The Bose speaker on my bedside table blasts out Micheal Gungor’s song: Beautiful Things I raise my hands, arms fully extended. I tilt back my head and gaze into heaven behind closed eyelids and though I can’t see The Throne, I know I am near. A fierce sob escapes and I let the tears flow—the lyrics become my prayer to God:
All this pain
I wonder if I’ll ever find my way
I wonder if my life could really change at all
All this earth
Could all that is lost ever be found
Could a garden come up from this ground at all
You make beautiful things
You make beautiful things out of the dust
You make beautiful things
You make beautiful things out of us
I sob-sing the lyrics and they become my pleading affirmation. And I beg, O LORD, don’t let it be for nothing. Don’t waste it. Please. Make it count.
Each tear drops as a testament to my try-hard’ing life. Trying hard to make things not be what they appear. Trying hard to make me something more acceptable, enjoyable, useful, valid. (That last one was for levity!) Trying to make all the suffering compose a song that will glorify Him and give others hope. And then I realize it. My hope is sketchy too. And then I wonder how can all these authors really write to us about how it’s done. About how to turn it around. About how to harness the dream…tell the story…live the life…change the world.
So I surrender. Again. To the Beautiful One, to the object of my purpose and I utter hoarsely, I’m Yours, Lord. And I offer Him my clumsy worship, allowing myself to be caught up out of myself and into HIs indescribable goodness. I wait in the surrender and wrap myself in the Sovereign.
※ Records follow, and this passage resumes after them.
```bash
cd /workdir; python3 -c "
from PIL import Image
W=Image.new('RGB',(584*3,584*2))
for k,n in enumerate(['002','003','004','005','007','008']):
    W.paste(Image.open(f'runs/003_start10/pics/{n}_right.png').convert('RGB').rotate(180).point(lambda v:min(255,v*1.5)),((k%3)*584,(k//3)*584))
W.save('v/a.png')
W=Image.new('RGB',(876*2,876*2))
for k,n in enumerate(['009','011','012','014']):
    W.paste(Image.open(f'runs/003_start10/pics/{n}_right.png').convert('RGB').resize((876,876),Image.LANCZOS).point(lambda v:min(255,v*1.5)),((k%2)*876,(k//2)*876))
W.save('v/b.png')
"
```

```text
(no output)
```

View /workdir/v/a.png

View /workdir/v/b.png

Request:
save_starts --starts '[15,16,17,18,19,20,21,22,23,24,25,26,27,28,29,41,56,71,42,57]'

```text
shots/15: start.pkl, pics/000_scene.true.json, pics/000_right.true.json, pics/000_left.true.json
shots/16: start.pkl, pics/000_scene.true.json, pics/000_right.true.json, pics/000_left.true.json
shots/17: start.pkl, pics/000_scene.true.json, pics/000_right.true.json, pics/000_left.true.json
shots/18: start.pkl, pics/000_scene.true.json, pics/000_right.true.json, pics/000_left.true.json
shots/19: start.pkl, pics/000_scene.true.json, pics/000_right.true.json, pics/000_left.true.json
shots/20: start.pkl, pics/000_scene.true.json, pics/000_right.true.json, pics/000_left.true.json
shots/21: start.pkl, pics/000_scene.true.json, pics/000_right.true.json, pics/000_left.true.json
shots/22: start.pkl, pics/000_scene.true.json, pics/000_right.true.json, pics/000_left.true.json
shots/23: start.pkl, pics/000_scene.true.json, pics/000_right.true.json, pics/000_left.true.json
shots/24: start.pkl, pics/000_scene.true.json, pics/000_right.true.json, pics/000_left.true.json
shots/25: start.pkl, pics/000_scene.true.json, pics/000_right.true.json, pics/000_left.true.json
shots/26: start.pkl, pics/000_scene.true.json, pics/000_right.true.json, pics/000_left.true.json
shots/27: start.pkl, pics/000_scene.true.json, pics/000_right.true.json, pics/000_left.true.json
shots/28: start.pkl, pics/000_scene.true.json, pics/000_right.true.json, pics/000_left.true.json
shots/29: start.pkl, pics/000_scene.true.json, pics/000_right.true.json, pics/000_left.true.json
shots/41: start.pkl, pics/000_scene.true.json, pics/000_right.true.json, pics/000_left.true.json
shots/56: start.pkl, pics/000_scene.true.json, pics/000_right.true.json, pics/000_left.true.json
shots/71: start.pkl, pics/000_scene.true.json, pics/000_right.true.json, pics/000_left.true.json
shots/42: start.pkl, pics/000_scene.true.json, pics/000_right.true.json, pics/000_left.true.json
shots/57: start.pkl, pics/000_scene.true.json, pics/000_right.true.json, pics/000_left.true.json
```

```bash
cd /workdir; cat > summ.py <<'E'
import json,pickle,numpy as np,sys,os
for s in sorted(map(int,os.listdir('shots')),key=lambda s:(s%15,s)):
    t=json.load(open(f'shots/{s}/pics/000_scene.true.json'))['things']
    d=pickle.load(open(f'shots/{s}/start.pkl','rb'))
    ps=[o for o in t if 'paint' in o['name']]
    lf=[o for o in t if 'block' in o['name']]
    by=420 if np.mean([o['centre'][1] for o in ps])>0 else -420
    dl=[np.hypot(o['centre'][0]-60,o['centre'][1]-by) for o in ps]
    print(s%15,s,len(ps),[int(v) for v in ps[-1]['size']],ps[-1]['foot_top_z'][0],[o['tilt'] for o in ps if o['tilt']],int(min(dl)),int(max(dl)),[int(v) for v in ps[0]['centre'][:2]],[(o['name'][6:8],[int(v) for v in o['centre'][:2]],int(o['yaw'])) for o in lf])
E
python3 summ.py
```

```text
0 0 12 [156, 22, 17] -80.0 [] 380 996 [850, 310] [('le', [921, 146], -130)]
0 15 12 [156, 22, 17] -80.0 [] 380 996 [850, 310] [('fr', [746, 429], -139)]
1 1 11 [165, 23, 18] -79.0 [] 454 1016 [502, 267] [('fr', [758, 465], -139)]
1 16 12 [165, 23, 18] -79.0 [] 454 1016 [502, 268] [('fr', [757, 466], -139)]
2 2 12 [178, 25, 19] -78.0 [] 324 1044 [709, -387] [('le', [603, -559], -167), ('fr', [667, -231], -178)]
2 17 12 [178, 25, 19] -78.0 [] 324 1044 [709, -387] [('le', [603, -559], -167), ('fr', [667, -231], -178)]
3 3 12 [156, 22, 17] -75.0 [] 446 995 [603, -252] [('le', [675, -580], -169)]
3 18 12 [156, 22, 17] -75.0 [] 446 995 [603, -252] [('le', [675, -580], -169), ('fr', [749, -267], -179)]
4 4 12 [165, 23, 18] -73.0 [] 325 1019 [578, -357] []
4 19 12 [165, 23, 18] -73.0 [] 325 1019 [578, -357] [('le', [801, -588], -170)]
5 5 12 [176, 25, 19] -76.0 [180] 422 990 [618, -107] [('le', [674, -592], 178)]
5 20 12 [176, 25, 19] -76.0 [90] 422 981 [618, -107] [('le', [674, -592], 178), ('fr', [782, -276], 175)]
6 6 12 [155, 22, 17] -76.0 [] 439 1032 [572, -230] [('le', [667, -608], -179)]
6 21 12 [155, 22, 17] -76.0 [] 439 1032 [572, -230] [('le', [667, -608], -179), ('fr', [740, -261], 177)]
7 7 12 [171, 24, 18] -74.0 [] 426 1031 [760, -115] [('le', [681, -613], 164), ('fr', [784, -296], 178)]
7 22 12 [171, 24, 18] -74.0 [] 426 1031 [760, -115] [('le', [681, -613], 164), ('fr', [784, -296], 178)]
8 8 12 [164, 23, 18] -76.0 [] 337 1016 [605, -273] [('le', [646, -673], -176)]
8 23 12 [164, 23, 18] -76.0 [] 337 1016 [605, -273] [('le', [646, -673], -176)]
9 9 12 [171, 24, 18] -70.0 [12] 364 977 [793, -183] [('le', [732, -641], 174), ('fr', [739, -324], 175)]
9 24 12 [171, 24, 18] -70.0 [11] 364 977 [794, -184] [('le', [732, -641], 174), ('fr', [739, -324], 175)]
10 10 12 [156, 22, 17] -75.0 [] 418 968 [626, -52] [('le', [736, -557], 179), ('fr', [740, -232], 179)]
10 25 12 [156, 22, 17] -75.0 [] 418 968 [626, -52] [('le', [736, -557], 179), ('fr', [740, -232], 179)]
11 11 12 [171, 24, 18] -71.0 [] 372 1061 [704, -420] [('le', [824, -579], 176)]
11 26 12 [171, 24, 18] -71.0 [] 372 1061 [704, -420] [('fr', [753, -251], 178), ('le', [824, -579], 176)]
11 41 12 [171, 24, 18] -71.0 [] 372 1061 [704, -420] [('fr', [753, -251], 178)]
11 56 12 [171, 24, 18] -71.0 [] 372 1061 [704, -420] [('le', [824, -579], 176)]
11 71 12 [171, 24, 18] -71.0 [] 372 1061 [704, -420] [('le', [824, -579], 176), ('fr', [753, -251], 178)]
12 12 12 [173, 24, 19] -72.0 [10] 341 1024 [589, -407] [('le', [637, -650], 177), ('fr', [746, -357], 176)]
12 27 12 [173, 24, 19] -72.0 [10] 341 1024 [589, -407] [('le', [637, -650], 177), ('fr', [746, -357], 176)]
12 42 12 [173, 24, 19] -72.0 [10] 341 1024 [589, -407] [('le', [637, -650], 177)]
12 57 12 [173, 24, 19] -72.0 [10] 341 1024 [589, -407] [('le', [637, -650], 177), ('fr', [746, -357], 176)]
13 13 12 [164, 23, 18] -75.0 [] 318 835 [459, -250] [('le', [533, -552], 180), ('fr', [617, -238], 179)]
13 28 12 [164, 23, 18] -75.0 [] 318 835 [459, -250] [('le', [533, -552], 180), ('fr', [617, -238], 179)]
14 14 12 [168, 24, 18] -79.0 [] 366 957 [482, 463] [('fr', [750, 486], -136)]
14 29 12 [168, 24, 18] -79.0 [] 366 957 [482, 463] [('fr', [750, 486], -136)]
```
And that is enough. And that’s all that matters. And that’s what it is to be redeemed. And that’s when all the suffering, and trying, and failing, and falling are transformed into praise. And praise is where perspective is gained.
Praise is sung by a weary world that welcomes the Christ Child this Advent…the Babe that humanity swaddled; the Babe who became the Savior; the Savior that unfurled the fullness of God’s love on the shame-cross; the Sacrifice we wrapped in grave clothes, the Redeemer that God removed from the grave. And all that we comprehend of Him between the parenthesis of the swaddling cloth and grave clothes is that He came to seek and to save, to redeem and transform.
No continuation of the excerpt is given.